We found a significant independent relationship between eGFR and TNF-α level; the lower the eGFR, the higher was the circulating level of TNF-α. This observation is consistent with several studies reporting elevated circulating TNF-α levels in patients with chronic kidney disease and the inverse relationship between eGFR and circulating TNF-α level in patients with HF [32, 33]. Furthermore, we found that the only factor correlating with elevated CRP level was lower percentage of REM sleep, consistent with the results of a recent study that reported the association between less REM sleep and higher CRP levels in Swedish women from the general population [34]. Although the causal relationship between REM sleep and CRP level and its effect remain controversial, the previous findings by Irwin and colleagues [35] revealed the reduced REM sleep following administration of interleukin-6—a well-known activator of CRP in the liver.
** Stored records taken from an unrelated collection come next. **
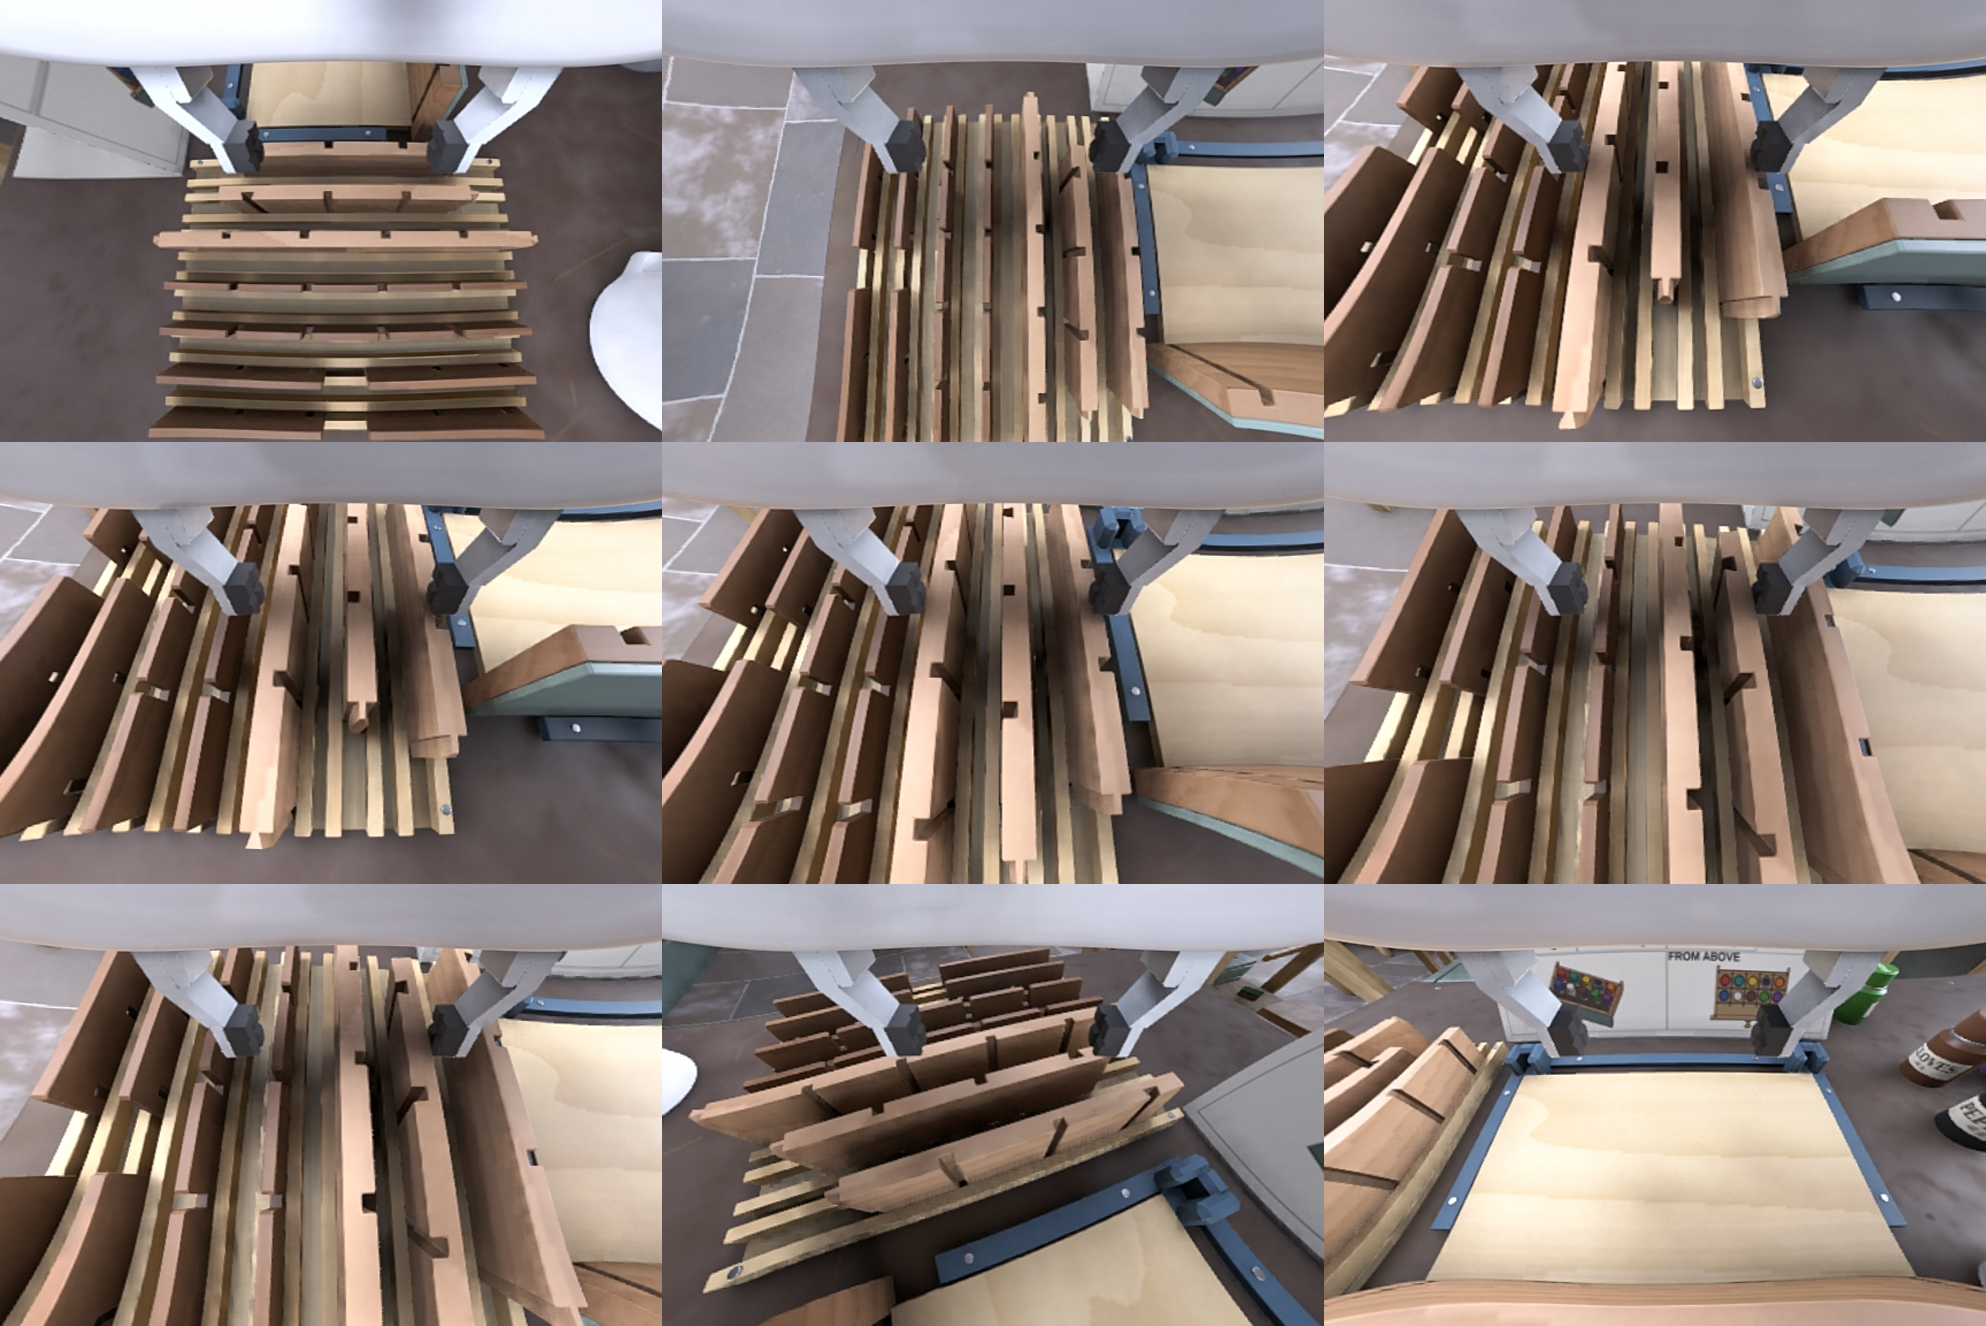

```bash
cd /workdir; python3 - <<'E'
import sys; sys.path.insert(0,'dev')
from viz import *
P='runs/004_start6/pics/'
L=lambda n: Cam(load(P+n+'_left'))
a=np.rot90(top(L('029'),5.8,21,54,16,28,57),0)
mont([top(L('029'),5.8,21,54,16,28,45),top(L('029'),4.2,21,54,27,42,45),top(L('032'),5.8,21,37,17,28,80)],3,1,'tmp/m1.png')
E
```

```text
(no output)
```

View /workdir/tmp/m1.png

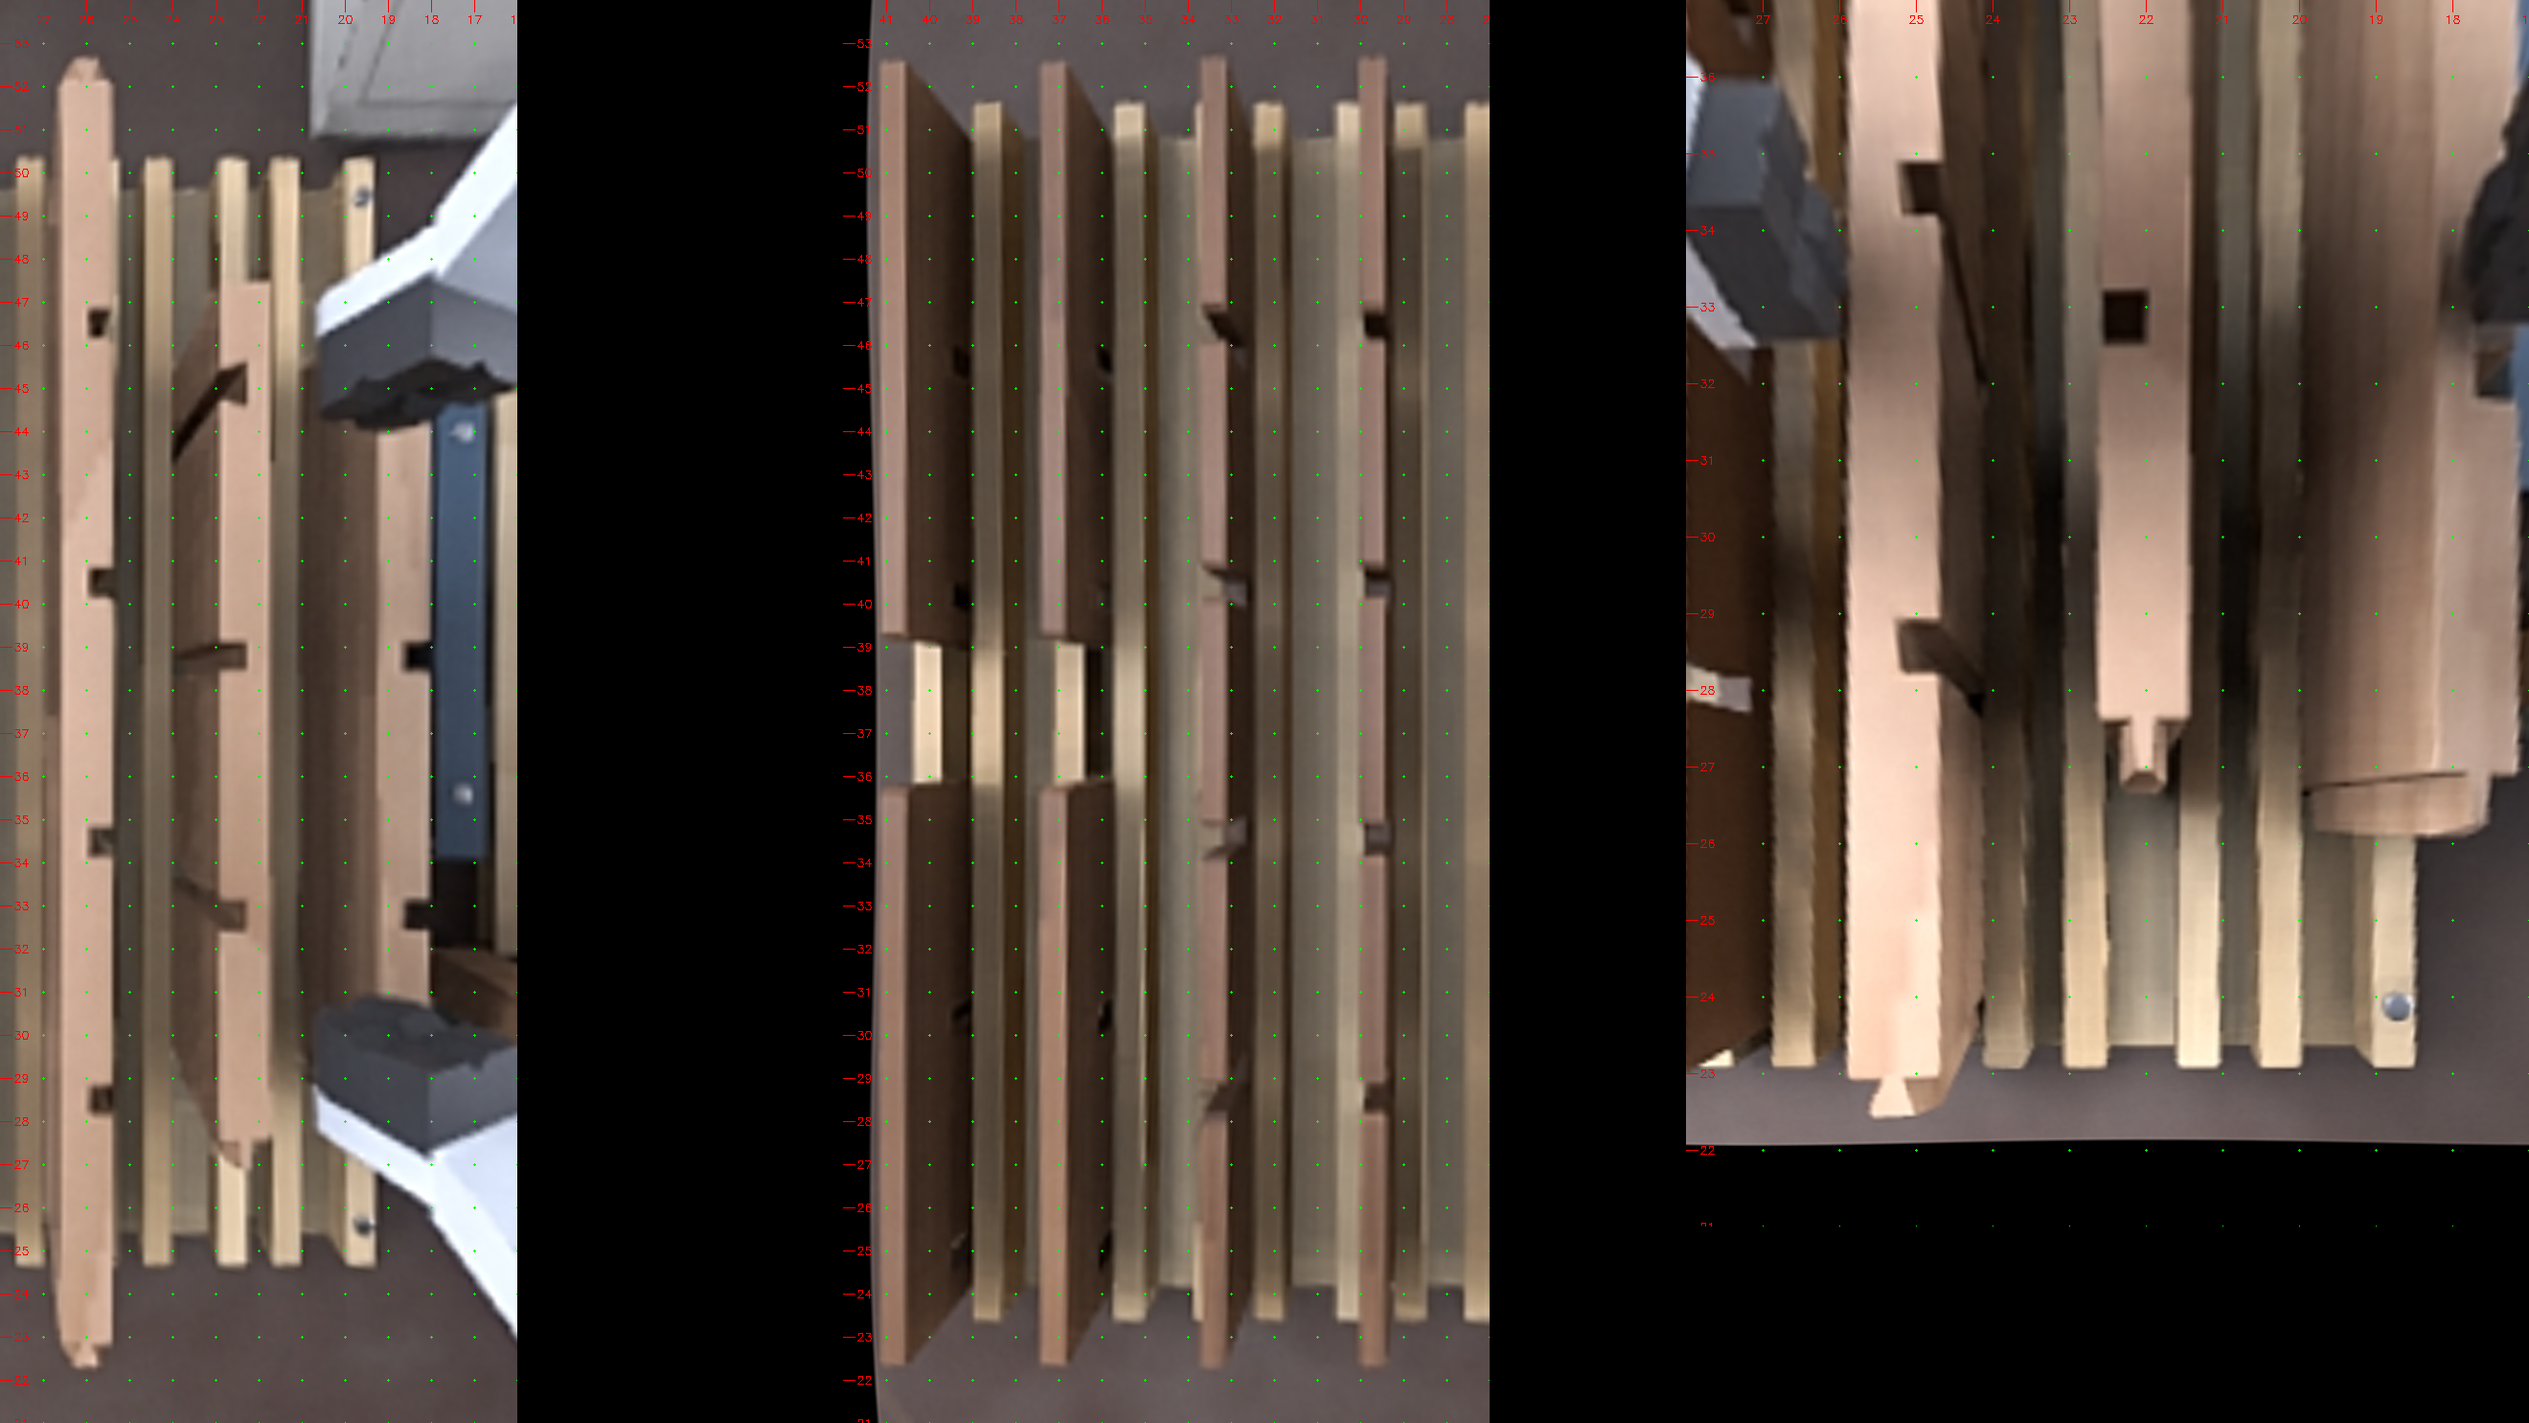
The present study has several limitations, including the small number of participants. Owing to this, the results of the present study do not provide a definitive conclusion regarding the relationship between inflammation and SDB in patients with HF. Therefore, future studies with a larger sample size are necessary to confirm the findings of this study. Second, as this was an observational cross-sectional study, the results do not prove the cause-and-effect relationship between SDB and TNF-α. One way to determine the existence of a cause-and-effect relationship between these factors is through an interventional trial for SDB. Finally, the ability to control confounders may be limited by the sample size. It is, therefore, possible that other unmeasured factors may have affected the relationship between SDB and TNF-α.

In conclusion, we show that the severity of SDB expressed as AHI in patients with HF is directly related to the circulating level of TNF-α but not circulating CRP level. These findings should be confirmed in a larger randomized controlled trial investigating whether any effective intervention for SDB may reduce the circulating level of TNF-α in patients with HF.